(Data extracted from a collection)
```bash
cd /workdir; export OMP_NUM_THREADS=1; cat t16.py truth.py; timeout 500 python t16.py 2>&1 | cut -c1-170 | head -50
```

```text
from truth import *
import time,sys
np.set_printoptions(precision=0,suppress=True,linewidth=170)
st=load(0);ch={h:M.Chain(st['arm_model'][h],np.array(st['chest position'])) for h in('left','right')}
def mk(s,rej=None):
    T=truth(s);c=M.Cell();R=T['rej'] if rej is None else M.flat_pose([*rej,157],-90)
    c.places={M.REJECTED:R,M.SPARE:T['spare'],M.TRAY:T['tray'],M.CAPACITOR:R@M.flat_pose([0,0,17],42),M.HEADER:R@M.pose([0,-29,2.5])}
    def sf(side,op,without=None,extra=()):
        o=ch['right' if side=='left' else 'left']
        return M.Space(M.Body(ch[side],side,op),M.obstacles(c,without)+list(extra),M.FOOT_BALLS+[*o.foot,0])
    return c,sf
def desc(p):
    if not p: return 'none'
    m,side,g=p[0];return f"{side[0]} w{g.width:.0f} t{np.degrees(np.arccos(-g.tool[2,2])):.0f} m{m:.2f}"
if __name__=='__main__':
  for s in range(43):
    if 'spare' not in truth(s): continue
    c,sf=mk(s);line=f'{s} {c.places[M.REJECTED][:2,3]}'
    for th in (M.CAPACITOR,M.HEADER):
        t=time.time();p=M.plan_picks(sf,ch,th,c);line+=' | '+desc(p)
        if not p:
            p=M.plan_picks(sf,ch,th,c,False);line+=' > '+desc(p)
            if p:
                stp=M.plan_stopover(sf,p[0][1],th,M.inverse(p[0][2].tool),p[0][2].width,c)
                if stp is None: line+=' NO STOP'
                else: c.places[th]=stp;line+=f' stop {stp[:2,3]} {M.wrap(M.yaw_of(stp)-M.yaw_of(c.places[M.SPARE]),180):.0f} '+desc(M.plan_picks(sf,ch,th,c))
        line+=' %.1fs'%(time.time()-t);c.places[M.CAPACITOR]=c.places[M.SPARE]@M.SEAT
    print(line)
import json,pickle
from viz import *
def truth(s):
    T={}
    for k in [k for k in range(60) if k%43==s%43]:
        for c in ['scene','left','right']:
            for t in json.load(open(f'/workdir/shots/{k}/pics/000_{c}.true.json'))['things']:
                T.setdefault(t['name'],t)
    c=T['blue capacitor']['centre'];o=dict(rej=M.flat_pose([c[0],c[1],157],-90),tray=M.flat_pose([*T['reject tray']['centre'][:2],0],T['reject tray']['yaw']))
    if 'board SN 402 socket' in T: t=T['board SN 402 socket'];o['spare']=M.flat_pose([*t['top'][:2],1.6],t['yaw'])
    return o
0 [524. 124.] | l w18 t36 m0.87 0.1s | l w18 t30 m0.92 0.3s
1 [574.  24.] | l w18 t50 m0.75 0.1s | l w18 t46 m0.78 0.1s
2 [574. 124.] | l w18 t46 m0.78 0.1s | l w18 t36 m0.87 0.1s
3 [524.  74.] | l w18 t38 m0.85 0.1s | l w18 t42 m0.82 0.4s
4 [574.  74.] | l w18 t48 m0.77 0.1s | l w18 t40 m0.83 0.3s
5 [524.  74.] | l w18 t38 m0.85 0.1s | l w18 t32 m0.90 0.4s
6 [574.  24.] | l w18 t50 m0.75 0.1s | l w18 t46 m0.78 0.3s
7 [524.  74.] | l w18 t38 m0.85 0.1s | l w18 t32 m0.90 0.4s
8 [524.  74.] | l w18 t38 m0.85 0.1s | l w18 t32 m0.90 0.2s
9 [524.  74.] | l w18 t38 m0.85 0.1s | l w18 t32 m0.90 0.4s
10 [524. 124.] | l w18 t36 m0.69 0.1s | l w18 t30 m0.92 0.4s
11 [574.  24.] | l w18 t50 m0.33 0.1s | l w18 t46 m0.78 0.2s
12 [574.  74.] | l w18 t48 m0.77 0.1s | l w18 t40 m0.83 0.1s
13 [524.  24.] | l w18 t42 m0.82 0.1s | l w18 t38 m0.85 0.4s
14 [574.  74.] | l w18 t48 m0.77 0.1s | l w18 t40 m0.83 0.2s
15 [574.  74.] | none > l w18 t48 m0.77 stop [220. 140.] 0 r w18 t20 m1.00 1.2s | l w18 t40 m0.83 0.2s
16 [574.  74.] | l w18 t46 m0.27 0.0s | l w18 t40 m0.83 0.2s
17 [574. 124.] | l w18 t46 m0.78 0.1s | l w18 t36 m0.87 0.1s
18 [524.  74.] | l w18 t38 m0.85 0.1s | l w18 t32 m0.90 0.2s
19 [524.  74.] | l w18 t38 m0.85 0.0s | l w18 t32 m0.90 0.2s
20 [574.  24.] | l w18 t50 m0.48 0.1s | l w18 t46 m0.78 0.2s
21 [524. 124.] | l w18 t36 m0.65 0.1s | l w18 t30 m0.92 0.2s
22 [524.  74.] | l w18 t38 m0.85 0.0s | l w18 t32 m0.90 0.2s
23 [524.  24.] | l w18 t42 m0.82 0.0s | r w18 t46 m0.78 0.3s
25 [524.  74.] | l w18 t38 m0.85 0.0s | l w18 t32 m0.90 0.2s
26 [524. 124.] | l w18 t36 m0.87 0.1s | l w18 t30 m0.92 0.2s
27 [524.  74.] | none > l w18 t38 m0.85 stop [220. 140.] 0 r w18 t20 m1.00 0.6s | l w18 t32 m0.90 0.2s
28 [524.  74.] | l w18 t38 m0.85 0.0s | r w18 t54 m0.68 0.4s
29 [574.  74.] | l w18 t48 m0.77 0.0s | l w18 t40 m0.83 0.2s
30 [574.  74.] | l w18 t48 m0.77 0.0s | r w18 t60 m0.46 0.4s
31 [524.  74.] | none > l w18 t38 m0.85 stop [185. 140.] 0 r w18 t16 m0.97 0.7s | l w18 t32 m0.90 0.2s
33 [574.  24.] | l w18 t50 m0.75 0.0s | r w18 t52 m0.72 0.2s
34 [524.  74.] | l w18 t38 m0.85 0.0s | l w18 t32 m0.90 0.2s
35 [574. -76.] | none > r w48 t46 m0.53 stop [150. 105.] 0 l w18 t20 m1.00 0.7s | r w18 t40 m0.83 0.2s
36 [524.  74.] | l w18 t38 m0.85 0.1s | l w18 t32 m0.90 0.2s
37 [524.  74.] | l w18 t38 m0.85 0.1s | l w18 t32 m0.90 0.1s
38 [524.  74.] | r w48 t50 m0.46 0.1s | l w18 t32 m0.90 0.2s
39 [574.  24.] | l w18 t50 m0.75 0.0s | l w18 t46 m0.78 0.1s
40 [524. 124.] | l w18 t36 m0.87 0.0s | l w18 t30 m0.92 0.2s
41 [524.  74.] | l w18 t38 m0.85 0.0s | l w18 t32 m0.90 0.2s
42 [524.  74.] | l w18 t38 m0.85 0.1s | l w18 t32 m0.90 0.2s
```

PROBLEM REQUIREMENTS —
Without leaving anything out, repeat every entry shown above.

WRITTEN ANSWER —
```bash
cd /workdir; export OMP_NUM_THREADS=1; cat t16.py truth.py; timeout 500 python t16.py 2>&1 | cut -c1-170 | head -50
```

```text
from truth import *
import time,sys
np.set_printoptions(precision=0,suppress=True,linewidth=170)
st=load(0);ch={h:M.Chain(st['arm_model'][h],np.array(st['chest position'])) for h in('left','right')}
def mk(s,rej=None):
    T=truth(s);c=M.Cell();R=T['rej'] if rej is None else M.flat_pose([*rej,157],-90)
    c.places={M.REJECTED:R,M.SPARE:T['spare'],M.TRAY:T['tray'],M.CAPACITOR:R@M.flat_pose([0,0,17],42),M.HEADER:R@M.pose([0,-29,2.5])}
    def sf(side,op,without=None,extra=()):
        o=ch['right' if side=='left' else 'left']
        return M.Space(M.Body(ch[side],side,op),M.obstacles(c,without)+list(extra),M.FOOT_BALLS+[*o.foot,0])
    return c,sf
def desc(p):
    if not p: return 'none'
    m,side,g=p[0];return f"{side[0]} w{g.width:.0f} t{np.degrees(np.arccos(-g.tool[2,2])):.0f} m{m:.2f}"
if __name__=='__main__':
  for s in range(43):
    if 'spare' not in truth(s): continue
    c,sf=mk(s);line=f'{s} {c.places[M.REJECTED][:2,3]}'
    for th in (M.CAPACITOR,M.HEADER):
        t=time.time();p=M.plan_picks(sf,ch,th,c);line+=' | '+desc(p)
        if not p:
            p=M.plan_picks(sf,ch,th,c,False);line+=' > '+desc(p)
            if p:
                stp=M.plan_stopover(sf,p[0][1],th,M.inverse(p[0][2].tool),p[0][2].width,c)
                if stp is None: line+=' NO STOP'
                else: c.places[th]=stp;line+=f' stop {stp[:2,3]} {M.wrap(M.yaw_of(stp)-M.yaw_of(c.places[M.SPARE]),180):.0f} '+desc(M.plan_picks(sf,ch,th,c))
        line+=' %.1fs'%(time.time()-t);c.places[M.CAPACITOR]=c.places[M.SPARE]@M.SEAT
    print(line)
import json,pickle
from viz import *
def truth(s):
    T={}
    for k in [k for k in range(60) if k%43==s%43]:
        for c in ['scene','left','right']:
            for t in json.load(open(f'/workdir/shots/{k}/pics/000_{c}.true.json'))['things']:
                T.setdefault(t['name'],t)
    c=T['blue capacitor']['centre'];o=dict(rej=M.flat_pose([c[0],c[1],157],-90),tray=M.flat_pose([*T['reject tray']['centre'][:2],0],T['reject tray']['yaw']))
    if 'board SN 402 socket' in T: t=T['board SN 402 socket'];o['spare']=M.flat_pose([*t['top'][:2],1.6],t['yaw'])
    return o
0 [524. 124.] | l w18 t36 m0.87 0.1s | l w18 t30 m0.92 0.3s
1 [574.  24.] | l w18 t50 m0.75 0.1s | l w18 t46 m0.78 0.1s
2 [574. 124.] | l w18 t46 m0.78 0.1s | l w18 t36 m0.87 0.1s
3 [524.  74.] | l w18 t38 m0.85 0.1s | l w18 t42 m0.82 0.4s
4 [574.  74.] | l w18 t48 m0.77 0.1s | l w18 t40 m0.83 0.3s
5 [524.  74.] | l w18 t38 m0.85 0.1s | l w18 t32 m0.90 0.4s
6 [574.  24.] | l w18 t50 m0.75 0.1s | l w18 t46 m0.78 0.3s
7 [524.  74.] | l w18 t38 m0.85 0.1s | l w18 t32 m0.90 0.4s
8 [524.  74.] | l w18 t38 m0.85 0.1s | l w18 t32 m0.90 0.2s
9 [524.  74.] | l w18 t38 m0.85 0.1s | l w18 t32 m0.90 0.4s
10 [524. 124.] | l w18 t36 m0.69 0.1s | l w18 t30 m0.92 0.4s
11 [574.  24.] | l w18 t50 m0.33 0.1s | l w18 t46 m0.78 0.2s
12 [574.  74.] | l w18 t48 m0.77 0.1s | l w18 t40 m0.83 0.1s
13 [524.  24.] | l w18 t42 m0.82 0.1s | l w18 t38 m0.85 0.4s
14 [574.  74.] | l w18 t48 m0.77 0.1s | l w18 t40 m0.83 0.2s
15 [574.  74.] | none > l w18 t48 m0.77 stop [220. 140.] 0 r w18 t20 m1.00 1.2s | l w18 t40 m0.83 0.2s
16 [574.  74.] | l w18 t46 m0.27 0.0s | l w18 t40 m0.83 0.2s
17 [574. 124.] | l w18 t46 m0.78 0.1s | l w18 t36 m0.87 0.1s
18 [524.  74.] | l w18 t38 m0.85 0.1s | l w18 t32 m0.90 0.2s
19 [524.  74.] | l w18 t38 m0.85 0.0s | l w18 t32 m0.90 0.2s
20 [574.  24.] | l w18 t50 m0.48 0.1s | l w18 t46 m0.78 0.2s
21 [524. 124.] | l w18 t36 m0.65 0.1s | l w18 t30 m0.92 0.2s
22 [524.  74.] | l w18 t38 m0.85 0.0s | l w18 t32 m0.90 0.2s
23 [524.  24.] | l w18 t42 m0.82 0.0s | r w18 t46 m0.78 0.3s
25 [524.  74.] | l w18 t38 m0.85 0.0s | l w18 t32 m0.90 0.2s
26 [524. 124.] | l w18 t36 m0.87 0.1s | l w18 t30 m0.92 0.2s
27 [524.  74.] | none > l w18 t38 m0.85 stop [220. 140.] 0 r w18 t20 m1.00 0.6s | l w18 t32 m0.90 0.2s
28 [524.  74.] | l w18 t38 m0.85 0.0s | r w18 t54 m0.68 0.4s
29 [574.  74.] | l w18 t48 m0.77 0.0s | l w18 t40 m0.83 0.2s
30 [574.  74.] | l w18 t48 m0.77 0.0s | r w18 t60 m0.46 0.4s
31 [524.  74.] | none > l w18 t38 m0.85 stop [185. 140.] 0 r w18 t16 m0.97 0.7s | l w18 t32 m0.90 0.2s
33 [574.  24.] | l w18 t50 m0.75 0.0s | r w18 t52 m0.72 0.2s
34 [524.  74.] | l w18 t38 m0.85 0.0s | l w18 t32 m0.90 0.2s
35 [574. -76.] | none > r w48 t46 m0.53 stop [150. 105.] 0 l w18 t20 m1.00 0.7s | r w18 t40 m0.83 0.2s
36 [524.  74.] | l w18 t38 m0.85 0.1s | l w18 t32 m0.90 0.2s
37 [524.  74.] | l w18 t38 m0.85 0.1s | l w18 t32 m0.90 0.1s
38 [524.  74.] | r w48 t50 m0.46 0.1s | l w18 t32 m0.90 0.2s
39 [574.  24.] | l w18 t50 m0.75 0.0s | l w18 t46 m0.78 0.1s
40 [524. 124.] | l w18 t36 m0.87 0.0s | l w18 t30 m0.92 0.2s
41 [524.  74.] | l w18 t38 m0.85 0.0s | l w18 t32 m0.90 0.2s
42 [524.  74.] | l w18 t38 m0.85 0.1s | l w18 t32 m0.90 0.2s
```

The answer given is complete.